After gains of nearly 25% in 2020, gold bucked the trend in 2021 to fall by 5%, amid stressing factors that included the rapid recovery of the global economy, the improvement of confidence after the discovery of vaccinations, and the tendency of investors to take risks in stock markets.
Analysts and specialists, in previous interviews with Al Arabiya, expected continued pressure on gold prices during 2022, amid a radical change in monetary policies by central banks and raising interest rates, which reduces the attractiveness of gold.
Lowering the stimulus and raising interest rates would push government bond yields higher, increasing the opportunity cost of buying non-yielding gold.
Inflation levels around the world were a factor discouraging the rise in gold prices in 2021, with cash flowing to the stock markets as a result of record increases, especially in the technology sector.
The increase in gold prices by 70% between the third quarter of 2018 and the same quarter of 2020, pressures on its foreseeable future movements.

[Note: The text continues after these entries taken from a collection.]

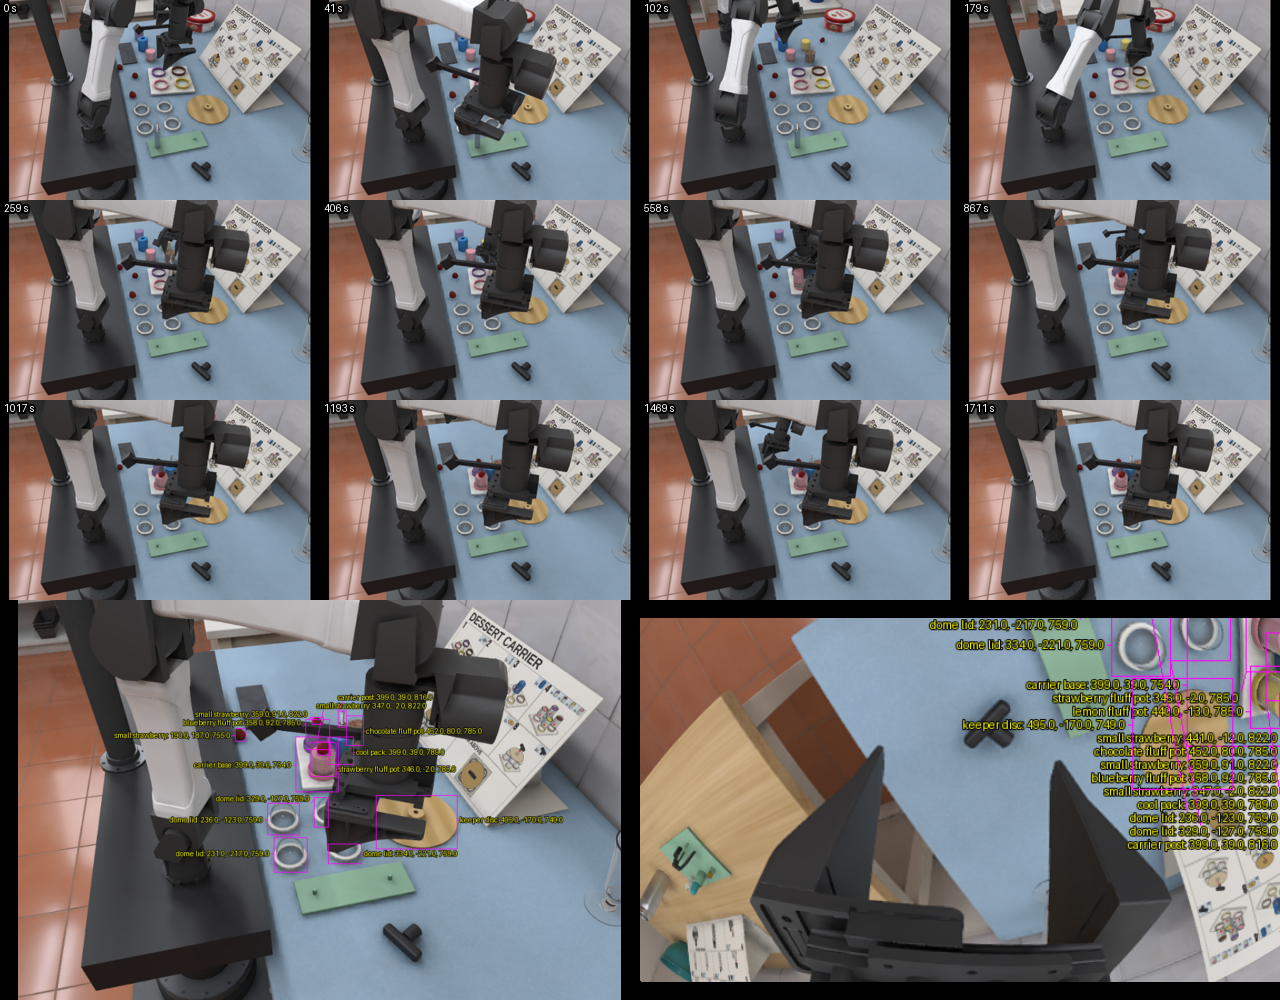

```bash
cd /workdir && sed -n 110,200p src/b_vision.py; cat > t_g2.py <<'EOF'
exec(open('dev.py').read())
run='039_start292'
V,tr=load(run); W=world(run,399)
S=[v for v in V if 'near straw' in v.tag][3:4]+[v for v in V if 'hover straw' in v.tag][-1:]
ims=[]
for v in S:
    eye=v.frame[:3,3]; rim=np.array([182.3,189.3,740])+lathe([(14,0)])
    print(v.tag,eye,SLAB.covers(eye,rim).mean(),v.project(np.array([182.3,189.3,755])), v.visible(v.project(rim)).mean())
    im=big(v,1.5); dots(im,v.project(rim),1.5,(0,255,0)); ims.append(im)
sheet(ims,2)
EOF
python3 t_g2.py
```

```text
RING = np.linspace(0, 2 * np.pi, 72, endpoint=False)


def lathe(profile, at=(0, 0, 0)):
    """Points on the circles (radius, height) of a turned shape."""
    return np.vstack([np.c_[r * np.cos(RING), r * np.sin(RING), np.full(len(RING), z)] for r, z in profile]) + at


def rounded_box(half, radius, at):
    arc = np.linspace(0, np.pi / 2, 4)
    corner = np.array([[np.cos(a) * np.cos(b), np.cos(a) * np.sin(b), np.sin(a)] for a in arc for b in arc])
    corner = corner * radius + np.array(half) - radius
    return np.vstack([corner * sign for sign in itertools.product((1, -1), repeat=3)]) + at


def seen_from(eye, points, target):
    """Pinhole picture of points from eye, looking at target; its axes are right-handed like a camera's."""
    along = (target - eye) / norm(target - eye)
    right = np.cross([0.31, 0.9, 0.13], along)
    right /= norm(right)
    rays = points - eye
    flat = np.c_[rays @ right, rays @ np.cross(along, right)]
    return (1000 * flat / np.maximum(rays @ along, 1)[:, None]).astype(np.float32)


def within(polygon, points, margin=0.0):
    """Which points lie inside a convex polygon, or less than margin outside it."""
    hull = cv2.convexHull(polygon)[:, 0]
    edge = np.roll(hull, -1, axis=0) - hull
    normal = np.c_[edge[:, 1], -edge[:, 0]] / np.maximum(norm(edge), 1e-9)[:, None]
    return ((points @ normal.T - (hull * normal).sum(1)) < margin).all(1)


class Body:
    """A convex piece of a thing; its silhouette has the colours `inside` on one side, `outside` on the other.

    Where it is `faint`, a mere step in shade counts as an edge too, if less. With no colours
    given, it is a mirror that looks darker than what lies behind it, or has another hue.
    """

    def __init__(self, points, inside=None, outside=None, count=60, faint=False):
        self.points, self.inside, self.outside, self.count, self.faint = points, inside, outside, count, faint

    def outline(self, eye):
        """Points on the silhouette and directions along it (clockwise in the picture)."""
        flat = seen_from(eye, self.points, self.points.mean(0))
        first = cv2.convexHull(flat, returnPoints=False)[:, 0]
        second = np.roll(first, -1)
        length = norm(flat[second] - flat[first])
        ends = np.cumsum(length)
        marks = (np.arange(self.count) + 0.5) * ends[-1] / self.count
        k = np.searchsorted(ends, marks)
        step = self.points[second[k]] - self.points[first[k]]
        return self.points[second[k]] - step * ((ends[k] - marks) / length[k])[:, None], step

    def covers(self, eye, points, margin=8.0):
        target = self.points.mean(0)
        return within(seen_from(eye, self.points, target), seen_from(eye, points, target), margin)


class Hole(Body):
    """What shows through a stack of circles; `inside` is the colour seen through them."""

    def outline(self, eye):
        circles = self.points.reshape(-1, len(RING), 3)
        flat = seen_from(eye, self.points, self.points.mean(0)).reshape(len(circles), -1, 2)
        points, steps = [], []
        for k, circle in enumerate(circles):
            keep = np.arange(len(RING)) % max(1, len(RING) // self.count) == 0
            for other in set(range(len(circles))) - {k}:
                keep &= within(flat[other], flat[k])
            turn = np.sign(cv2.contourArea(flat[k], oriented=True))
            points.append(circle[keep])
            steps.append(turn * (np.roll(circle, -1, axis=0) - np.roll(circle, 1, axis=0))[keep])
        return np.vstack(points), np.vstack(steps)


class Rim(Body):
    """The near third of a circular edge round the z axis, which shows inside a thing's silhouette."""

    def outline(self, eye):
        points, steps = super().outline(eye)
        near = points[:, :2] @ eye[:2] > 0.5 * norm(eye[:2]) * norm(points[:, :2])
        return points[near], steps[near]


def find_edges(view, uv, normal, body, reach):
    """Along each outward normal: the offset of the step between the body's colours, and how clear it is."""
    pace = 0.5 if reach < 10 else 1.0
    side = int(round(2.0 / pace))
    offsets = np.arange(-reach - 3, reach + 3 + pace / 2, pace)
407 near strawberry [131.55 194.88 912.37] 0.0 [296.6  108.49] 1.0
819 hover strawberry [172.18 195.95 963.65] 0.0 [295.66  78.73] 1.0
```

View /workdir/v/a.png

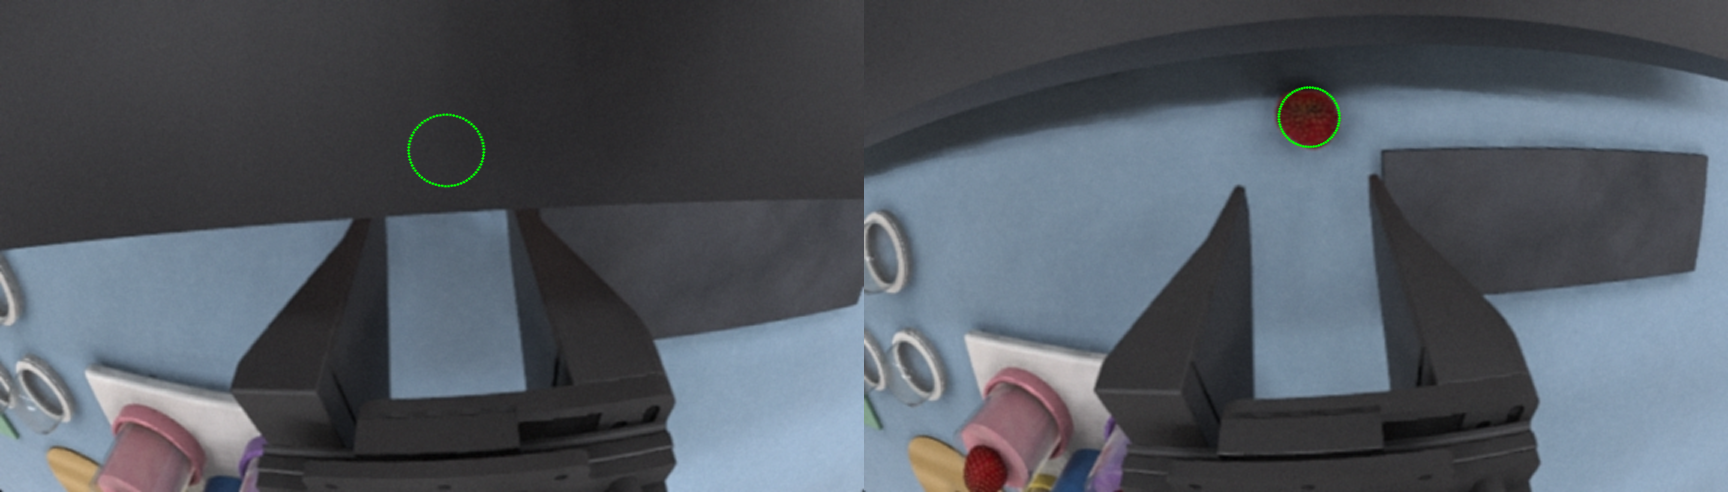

Analysts’ expectations about gold prices for the new year are somewhat disappointing, as the Dutch investment bank “ABN AMRO” expected a decline in gold prices in 2022, by 16%, while Deutsche Bank went further and expected a decline in gold prices. To $1,500 per ounce in the new year, then decline to $1,300 in 2023.
The chief market strategist at Tradepedia, Habib Akiki, said that gold was in a very favorable position to rise this year, and despite its good condition in the first half of this year, it ended the year on sideways rather than high.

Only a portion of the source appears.